Mercedes-Benz also posted a strong improvement in June and in the first half (see Germany: 4 July 2013: Mercedes-Benz sets H1 sales record with 6.4% rise to 694,433 units) with a 6.4% YTD rise, while Mercedes-Benz brand sales rose by 8.3% y/y to 131,609 units in June, a new record. One highly positive note the company's sales trend in June was a much bigger uplift in sales in China that has been the case in recent months with a 16.0% y/y rise, thanks to the reorganisation of the sales company in the country earlier in the year appearing to pay dividends. Sales in China were up 16.0% y/y during the month to 19,549 units, although this failed to drag the brand's sales back into positive territory for the first half in China, with overall volumes down 0.5% y/y to 98,914 units. Sales in Japan were also robust with a 32.5% y/y rise in June to 5,632 units and a 26.5% y/y rise in YTD volumes to 24,154 units. Sales in the beleaguered European market place actually performed credibly despite the overall environment, with a 3.4% y/y rise in June to 63,044 units and a 4.2% rise in the YTD to 327,988 units
Outlook and implications
All of the German Big Three premium OEMs posted record sales in the first half of the year as the recent boom in premium car sales that took place in the US and China in particular in the wake of the financial crisis. BMW and Mercedes-Benz posted relatively robust performances in Europe as well during the first half of the year, with 0.1% y/y declines and a combined rise of 4.2% y/y respectively. This is in a European market that is on target to record an overall decline of around 6% y/y for the first half of the year. The big three premium carmakers are still heavily reliant on China and US in order to continue to generate significant overall growth, and any macroeconomic turbulence in these markets will see a rapid and corresponding contraction in their overall sales performance. However, the macroeconomic indicators continue to develop in a reasonably positive fashion, although some of the sales data points towards inherent volatility in the Chinese marker in particular, with Audi's 33.5% y/y spike in Chinese sales in June being an obviously unsustainable number.
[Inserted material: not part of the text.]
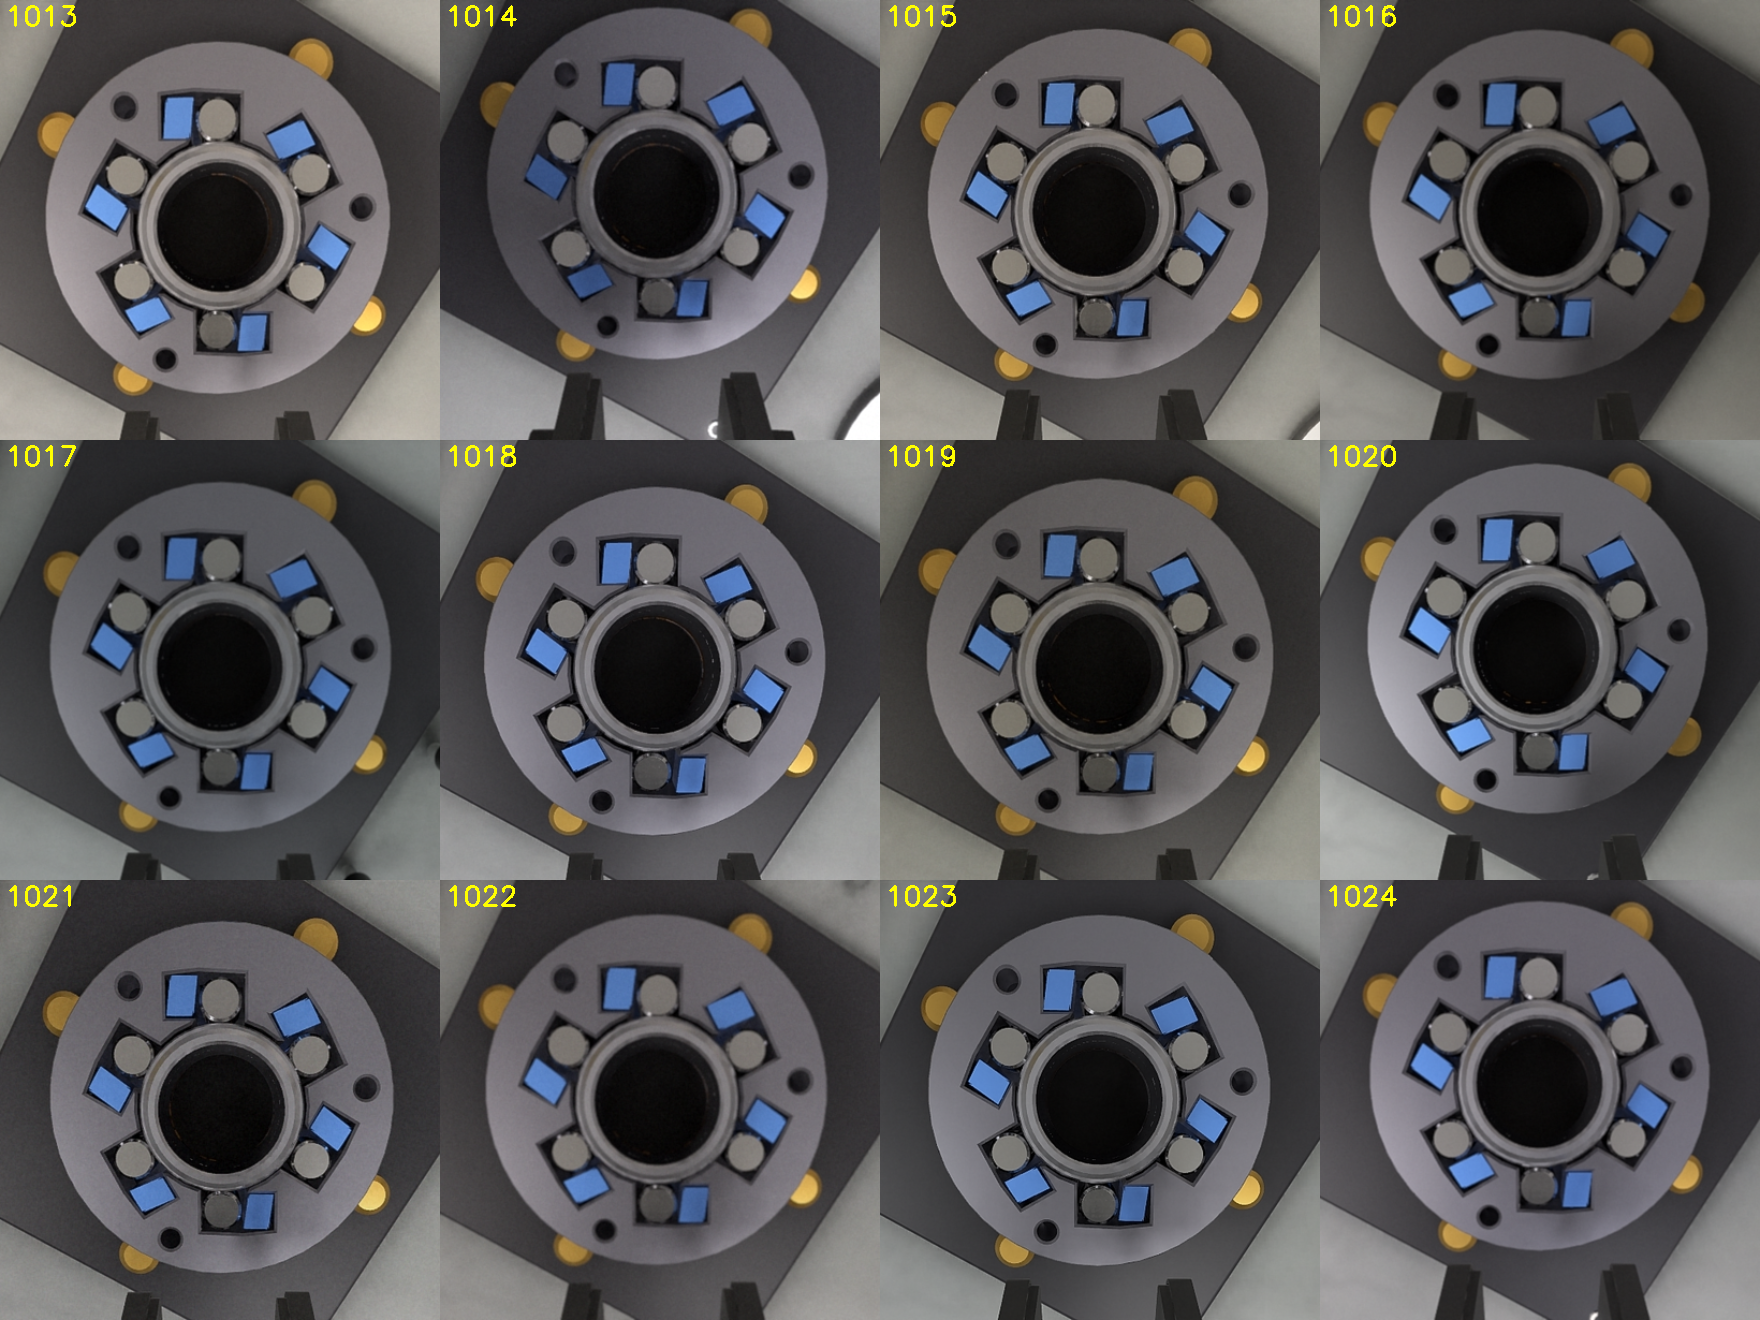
With global consumers becoming ever more brand- and status-conscious, the likes of Audi, BMW and Mercedes-Benz are in a strong position to take increased market share from more mass-market brands. This is especially the case in the area of compact cars, with Mercedes-Benz taking significant steps to expand their offerings in this area at the moment, while BMW will do likewise in the next few years with its new front-wheel drive B-segment model. Audi is also well placed in this area, with the continuing success of the A1, while the A3 sedan will be rolled out across global markets in the second half of the year.